To analyze the methylation data, we used the Kismeth software (http://katahdin.mssm.edu/kismeth/revpage.pl), which allows visualization of the proportion of clones (epialleles) showing methylation at every particular site. Once the methylation level data for each site were gathered, GraphPad software (www.GraphPad.com) was used for the statistical analysis. The data were grouped according to methylation type (CpG, CpNpG, and CpNpN). Statistical significance was determined using the Mann–Whitney test at the 95% significance level. For a detailed analysis of the CNN methylation level on the regulatory region (Fig. 2), we employed the moving average statistical tool (http://lorien.ncl.ac.uk/ming/filter/filmav.htm), which calculates the mean in a recursive fashion, that is, depending on a previously calculated value. In our case, this method involved taking a window of a fixed size of 10 contiguous cytosines, calculating the average methylation value for those 10 cytosines, and then displacing the window one position (one cytosine) at a time for the successive calculations of the mean.

Chromatin immunoprecipitation (ChIP) specific for histone modifications

We followed the protocol of Ricardi et al. but used Dynabeads protein A (Invitrogen) instead of agarose beads. We used 2 μg of DNA for the input and 8 μg for all the incubations with the antibody. To ensure that those amounts remained constant, the volumes were variable according to the DNA initial concentrations. Anti-H3K4me3, H3K9me2, and H3K27me3 antibodies were purchased from Abcam.

For the qPCR, we used 0.625 U of Maxima Hot Start Taq (Fermentas), 3 mM magnesium chloride, 2 mM dNTP mixture (Fermentas), 0.2 μM of each primer (IDT Inc.), and 2 μl of the template in a final volume of 25 μl. As the fluorophore, we used Sybr Green® (Roche). The reactions were conducted in a Stratagene Mx3000P equipment under the following cycling conditions: 2 min of denaturation at 94 °C followed by 40 cycles of 30 s of denaturation at 94 °C, 30 s of annealing at 67 °C, and 30 s of elongation at 72 °C. The melting curve was performed between 65 °C and 95 °C, with readings every 0.5 °C. The primers are listed in .

Expression analysis (RNA extraction, reverse transcription, and qRT-PCR)

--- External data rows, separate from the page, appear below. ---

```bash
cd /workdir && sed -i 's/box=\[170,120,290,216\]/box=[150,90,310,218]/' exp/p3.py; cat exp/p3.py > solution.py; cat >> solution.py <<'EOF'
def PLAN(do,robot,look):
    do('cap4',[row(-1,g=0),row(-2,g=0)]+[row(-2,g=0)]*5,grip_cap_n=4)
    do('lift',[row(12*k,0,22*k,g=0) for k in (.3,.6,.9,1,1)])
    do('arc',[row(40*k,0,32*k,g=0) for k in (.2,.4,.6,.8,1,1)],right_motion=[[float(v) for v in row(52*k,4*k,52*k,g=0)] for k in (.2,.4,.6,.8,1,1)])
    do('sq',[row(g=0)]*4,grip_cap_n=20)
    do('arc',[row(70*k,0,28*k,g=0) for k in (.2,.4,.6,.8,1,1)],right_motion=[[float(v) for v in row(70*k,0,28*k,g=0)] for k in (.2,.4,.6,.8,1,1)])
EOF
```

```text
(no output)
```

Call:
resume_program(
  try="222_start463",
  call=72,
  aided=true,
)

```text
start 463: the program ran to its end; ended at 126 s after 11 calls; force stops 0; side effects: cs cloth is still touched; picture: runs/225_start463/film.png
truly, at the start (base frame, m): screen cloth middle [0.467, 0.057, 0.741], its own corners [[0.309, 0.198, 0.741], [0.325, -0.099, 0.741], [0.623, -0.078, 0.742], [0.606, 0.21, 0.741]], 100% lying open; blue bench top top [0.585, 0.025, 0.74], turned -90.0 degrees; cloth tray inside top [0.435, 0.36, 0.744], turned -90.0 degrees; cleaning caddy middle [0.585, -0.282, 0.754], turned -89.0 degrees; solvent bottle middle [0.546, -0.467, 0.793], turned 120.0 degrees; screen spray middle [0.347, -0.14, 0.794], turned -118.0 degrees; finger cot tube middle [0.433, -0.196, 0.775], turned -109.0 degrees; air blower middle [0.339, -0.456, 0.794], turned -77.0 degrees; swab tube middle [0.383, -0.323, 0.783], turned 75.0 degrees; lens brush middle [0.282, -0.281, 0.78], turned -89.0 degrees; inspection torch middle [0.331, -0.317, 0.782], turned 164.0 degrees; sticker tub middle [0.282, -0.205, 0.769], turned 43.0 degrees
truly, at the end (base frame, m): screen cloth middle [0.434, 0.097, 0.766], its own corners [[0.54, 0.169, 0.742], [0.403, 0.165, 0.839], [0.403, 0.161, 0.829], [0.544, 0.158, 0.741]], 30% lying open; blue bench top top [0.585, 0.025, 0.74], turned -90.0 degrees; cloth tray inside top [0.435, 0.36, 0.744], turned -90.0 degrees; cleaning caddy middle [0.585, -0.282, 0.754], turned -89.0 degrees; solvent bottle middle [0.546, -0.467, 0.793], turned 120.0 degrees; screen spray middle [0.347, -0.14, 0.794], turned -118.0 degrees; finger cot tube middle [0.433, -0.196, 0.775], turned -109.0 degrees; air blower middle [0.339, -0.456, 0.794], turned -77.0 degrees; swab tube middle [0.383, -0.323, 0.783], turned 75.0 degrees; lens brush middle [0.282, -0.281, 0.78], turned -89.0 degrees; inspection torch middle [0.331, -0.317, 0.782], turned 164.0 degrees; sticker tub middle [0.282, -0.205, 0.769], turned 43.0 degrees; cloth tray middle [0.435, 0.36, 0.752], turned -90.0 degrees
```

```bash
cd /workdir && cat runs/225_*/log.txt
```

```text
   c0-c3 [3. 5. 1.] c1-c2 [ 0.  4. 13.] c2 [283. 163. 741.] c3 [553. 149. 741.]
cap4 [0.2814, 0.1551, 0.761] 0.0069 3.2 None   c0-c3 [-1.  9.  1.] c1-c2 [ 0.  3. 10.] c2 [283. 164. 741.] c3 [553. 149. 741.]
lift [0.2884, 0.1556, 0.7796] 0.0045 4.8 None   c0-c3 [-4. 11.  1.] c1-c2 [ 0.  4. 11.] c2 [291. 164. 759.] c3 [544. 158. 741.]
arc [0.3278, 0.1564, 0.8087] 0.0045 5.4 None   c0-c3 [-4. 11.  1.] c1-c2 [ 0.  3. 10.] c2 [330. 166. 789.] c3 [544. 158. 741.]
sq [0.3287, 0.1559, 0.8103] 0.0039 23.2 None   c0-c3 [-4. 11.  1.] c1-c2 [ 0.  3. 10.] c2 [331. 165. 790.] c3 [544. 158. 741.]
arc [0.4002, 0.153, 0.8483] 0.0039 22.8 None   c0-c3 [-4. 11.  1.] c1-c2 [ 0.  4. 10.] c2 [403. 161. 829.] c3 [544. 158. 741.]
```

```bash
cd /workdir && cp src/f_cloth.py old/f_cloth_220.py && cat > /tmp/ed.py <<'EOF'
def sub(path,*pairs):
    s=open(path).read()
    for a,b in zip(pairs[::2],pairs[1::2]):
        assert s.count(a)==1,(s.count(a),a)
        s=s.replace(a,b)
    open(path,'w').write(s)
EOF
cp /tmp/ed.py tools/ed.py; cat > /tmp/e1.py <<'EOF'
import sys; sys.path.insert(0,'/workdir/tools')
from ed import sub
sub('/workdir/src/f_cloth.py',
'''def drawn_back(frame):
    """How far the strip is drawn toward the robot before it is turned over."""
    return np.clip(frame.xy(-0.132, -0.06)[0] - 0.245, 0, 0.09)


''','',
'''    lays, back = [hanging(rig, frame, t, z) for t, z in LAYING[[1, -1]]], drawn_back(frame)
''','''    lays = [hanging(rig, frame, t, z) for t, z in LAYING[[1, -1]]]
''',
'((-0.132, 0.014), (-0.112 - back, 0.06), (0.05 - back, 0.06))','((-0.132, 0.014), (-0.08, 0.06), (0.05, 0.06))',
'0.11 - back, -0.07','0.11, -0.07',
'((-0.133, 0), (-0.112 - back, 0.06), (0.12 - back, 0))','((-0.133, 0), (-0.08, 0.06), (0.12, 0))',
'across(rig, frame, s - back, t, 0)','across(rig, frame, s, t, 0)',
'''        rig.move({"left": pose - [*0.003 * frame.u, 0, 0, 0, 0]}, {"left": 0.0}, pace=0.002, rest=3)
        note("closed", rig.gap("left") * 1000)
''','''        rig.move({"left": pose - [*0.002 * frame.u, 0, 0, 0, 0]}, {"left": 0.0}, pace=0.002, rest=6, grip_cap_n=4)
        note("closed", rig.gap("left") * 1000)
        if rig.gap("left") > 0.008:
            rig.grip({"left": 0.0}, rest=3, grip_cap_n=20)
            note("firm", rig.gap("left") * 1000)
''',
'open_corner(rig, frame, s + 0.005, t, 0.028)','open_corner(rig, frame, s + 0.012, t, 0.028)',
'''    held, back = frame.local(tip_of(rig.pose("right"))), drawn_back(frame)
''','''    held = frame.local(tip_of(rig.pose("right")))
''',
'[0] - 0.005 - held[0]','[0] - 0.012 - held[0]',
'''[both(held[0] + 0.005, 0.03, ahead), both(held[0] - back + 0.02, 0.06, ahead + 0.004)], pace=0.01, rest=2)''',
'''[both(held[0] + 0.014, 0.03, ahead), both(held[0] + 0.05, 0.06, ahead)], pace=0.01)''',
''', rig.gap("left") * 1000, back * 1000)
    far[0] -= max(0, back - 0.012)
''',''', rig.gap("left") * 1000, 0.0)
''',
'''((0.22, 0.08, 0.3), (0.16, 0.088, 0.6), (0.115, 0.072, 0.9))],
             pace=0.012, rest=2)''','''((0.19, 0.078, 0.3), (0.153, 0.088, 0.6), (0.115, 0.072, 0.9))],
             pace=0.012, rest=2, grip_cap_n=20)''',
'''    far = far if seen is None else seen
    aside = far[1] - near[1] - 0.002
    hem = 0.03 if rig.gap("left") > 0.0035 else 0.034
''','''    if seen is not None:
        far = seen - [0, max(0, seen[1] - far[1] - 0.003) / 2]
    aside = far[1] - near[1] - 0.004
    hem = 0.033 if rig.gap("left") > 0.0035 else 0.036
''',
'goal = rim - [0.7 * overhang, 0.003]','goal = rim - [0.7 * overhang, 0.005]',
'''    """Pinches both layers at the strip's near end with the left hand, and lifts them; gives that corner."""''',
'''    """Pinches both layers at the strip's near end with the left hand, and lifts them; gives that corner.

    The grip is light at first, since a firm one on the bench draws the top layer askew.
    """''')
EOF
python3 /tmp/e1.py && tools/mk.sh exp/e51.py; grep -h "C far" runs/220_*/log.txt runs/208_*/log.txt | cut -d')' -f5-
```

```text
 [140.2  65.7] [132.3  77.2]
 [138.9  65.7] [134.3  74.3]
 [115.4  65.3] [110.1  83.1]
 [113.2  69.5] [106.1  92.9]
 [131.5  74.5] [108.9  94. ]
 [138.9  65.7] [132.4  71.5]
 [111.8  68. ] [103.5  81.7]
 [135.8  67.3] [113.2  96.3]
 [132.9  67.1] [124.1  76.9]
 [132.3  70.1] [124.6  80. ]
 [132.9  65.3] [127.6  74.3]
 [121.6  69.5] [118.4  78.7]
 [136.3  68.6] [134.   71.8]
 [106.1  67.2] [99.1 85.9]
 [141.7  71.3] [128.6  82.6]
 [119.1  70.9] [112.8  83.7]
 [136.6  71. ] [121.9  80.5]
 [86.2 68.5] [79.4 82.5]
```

Total RNA was extracted with Trizol (Invitrogen) from 100-mg mortar-ground roots in liquid nitrogen followed by incubation with 12.5 U of DNAseI (Invitrogen). The reverse transcription was achieved using 2 μl RNA, 50 U MMLV-RT (Promega), and oligo-dT (50 pmoles) in a 25-μl final volume for 1 h at 42 °C. To prevent RNA degradation, 10 U RNaseOUT (Invitrogen) were added. The qRT-PCR was performed under the same conditions indicated for the ChIP experiments, using the primers listed in .

The data obtained for Asr2 mRNA were normalized to actin or EF-1 mRNA at each stress time before comparing the effects of the different stress treatments.

Determination of cell viability under water stress conditions by staining

We followed the protocol described by Tamás, with some modifications, based on the use of Evans Blue, a dye capable of penetrating only dead cells that is subsequently extracted by dimethylformamide. In detail, the plants were stressed for different lengths of time. The roots were then cut into fragments of approximately 5 mm with a scalpel and weighed before the test. Subsequently, a solution of 0.25% Evans Blue was added with gently shaking for 15 min, followed by three washes with mQ water for 10 min each with stirring. The root pieces were then incubated for 1 h with dimethylformamide with continuous stirring and then centrifuged at 21,500 × g for 5 min. Finally, the supernatant was removed. The absorbance at 595 nm was measured using a microplate reader (Biorad) and normalized to the starting mass of the roots.